I was going to say popular because bark is smooth. My cottonwood in the yard only the bark on branches look similar. Trunk is deeper grooves. My popular tree in yard has smoother bark like that on trunk. Not 100% certain.
I will split some this weekend and post another pic or two. The upper part of the tree had smoother bark than the base. Even though the tree was dead, it is very heavy and seems to be holding lots of water. Guess I will put it in the shoulder season pile if poplar.
That stuff is American Elm. Poplars don't have that stringy stuff under the bark, and Locust bark will have deeper furrows when matured to that size. We took down 3 Am. Elms this spring when the elm seed bugs invaded Idaho, and the wood in those pics matches perfectly. Ours were mostly dead too, and they still held a TON of water, and were very heavy, and the heart wood is a dead ringer.
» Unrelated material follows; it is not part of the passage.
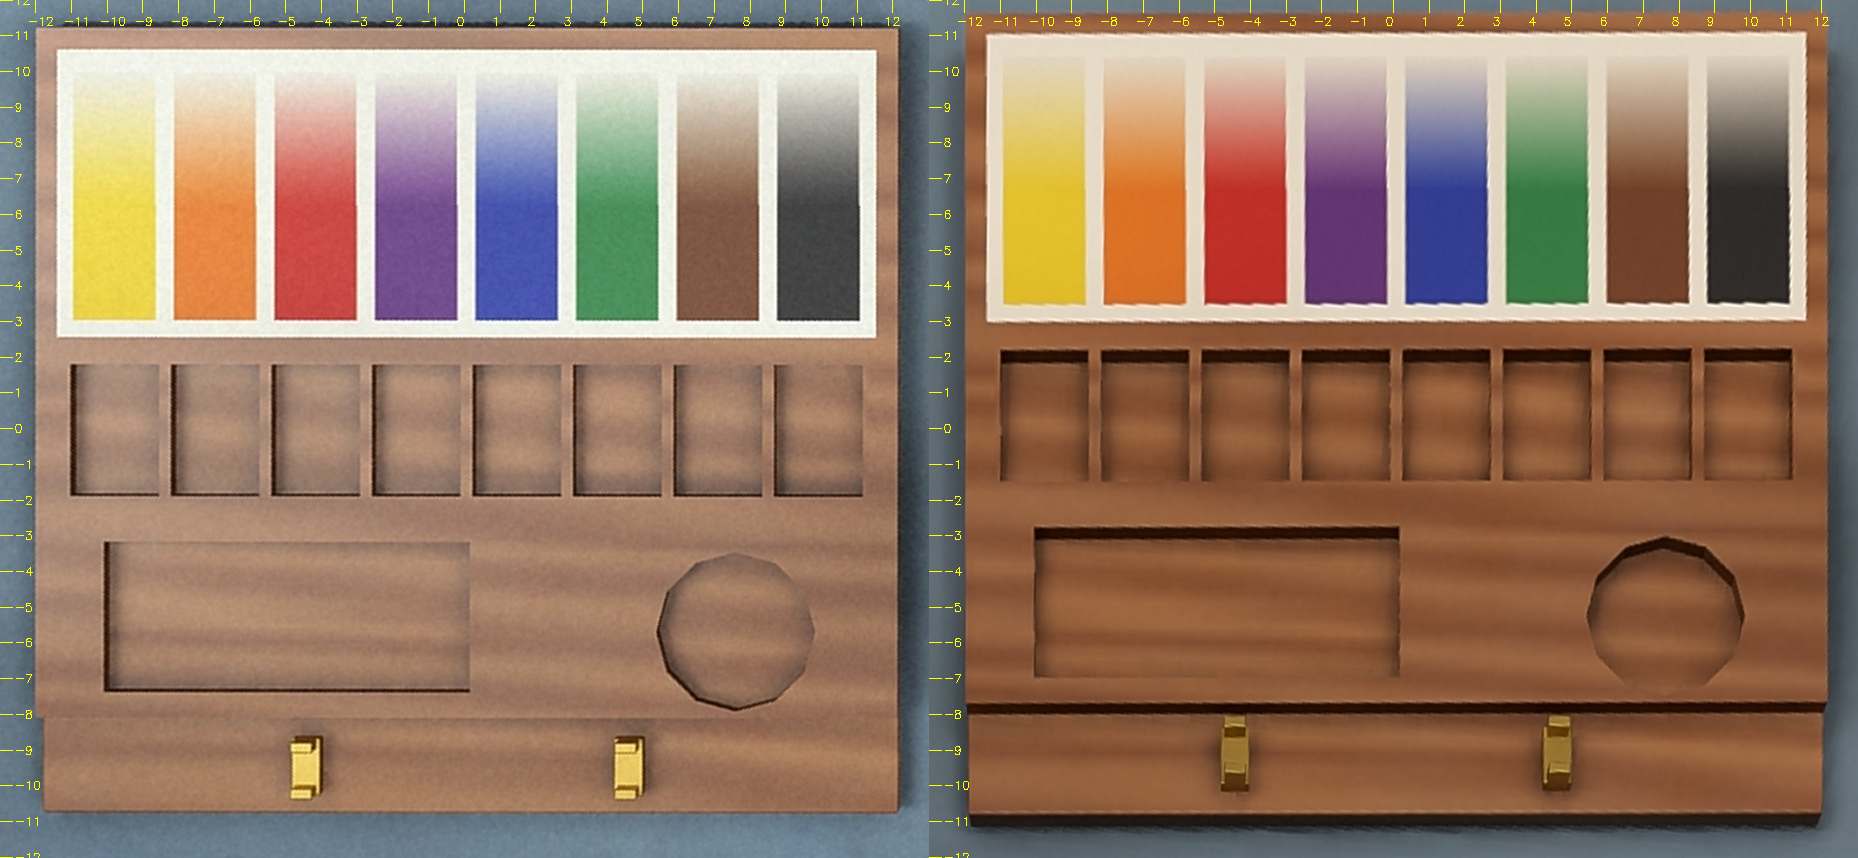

Not Elm. Elm would have a darker color to the wood, and the wood would probably be very stringy. This wood seems to split cleanly. This is Bigtooth Aspen, which has appeared in several recent :name that wood" threads. The bark is dead-on for Bigtooth Aspen, including the orange color and stringiness to the inner bark. Aspen has light colored wood like the pictures show. If this was a dead tree some initial decomposition would explain the colors in the wood. A healthy live Bigtooth Aspen would have white wood.
Not Elm. Elm would have a darker color to the wood, and the wood would probably be very stringy. This wood seems to split cleanly. This is Bigtooth Aspen, which has appeared in several recent :name that wood" threads. The bark is dead-on for Bigtooth Aspen, including the orange color and stringiness to the inner bark. Aspen has light colored wood like the pictures show. If this was a dead tree some initial decomposition would explain the colors in the wood. A healthy live Bigtooth Aspen would have white wood.